The study presents some very important data regarding the willingness of women to shape their future, in meaningful partnerships with civic and communal institutions. I encourage you to look at it.

Following Rosanna's presentation, I then shared with the group my view of the on-the-ground realities that must inform any and every effort intended to improve the lives and futures of today's-Chicago-women, or women in any other big city, for that matter. 

· Women are the urban decision makers, including in Chicago.  In most Chicago families, women are the daily decision makers on all matters of import. Whether this is true because single, women-headed households predominate in many communities, or because young women with children are most frequently unmarried, or because 50% of all marriages end in divorce, women make the fundamental decisions about healthcare, childcare, a place to live, the school to attend, the job to take.

Consequently, and to be successful, policymakers need to recognize, respect, and address women as the key, community decision makers we are.

· Tragically, millions of women, all across urban America, including hundreds of thousands in Chicago, live in "war zones."  Too many of today's Chicago women live in neighborhoods where, notwithstanding everyone's best efforts, too, too many are, as one of my friends recently put it, "prisoners in their own homes," for fear of random street- violence.

The results:  children don't go to school; moms don't go to work; families don't avail themselves of myriad community resources and services; and, worst of all, promising lives are lost.
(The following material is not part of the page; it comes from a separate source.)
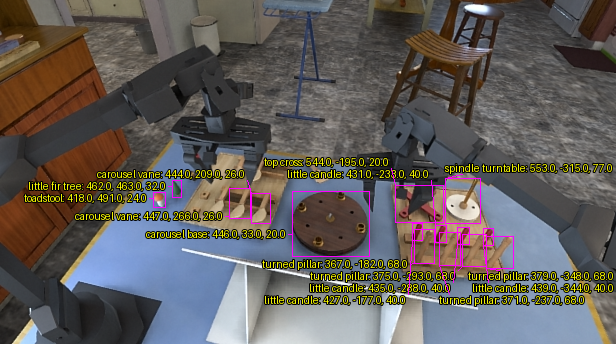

· Economic self-sufficiency must be the requisite for any job. Women must have jobs that lead to economic self-sufficiency because, in a majority of families--in many urban neighborhoods--women are the only adult wage earners, likely to remain so throughout their working lives and the childhoods of their children.

· Women need to be trained for the jobs-of-the-future.  At all times, but especially in times of economic scarcity, women need to have the skills and training to win the good, available jobs, not be consigned to the low-paying, fast-disappearing jobs of yesteryear.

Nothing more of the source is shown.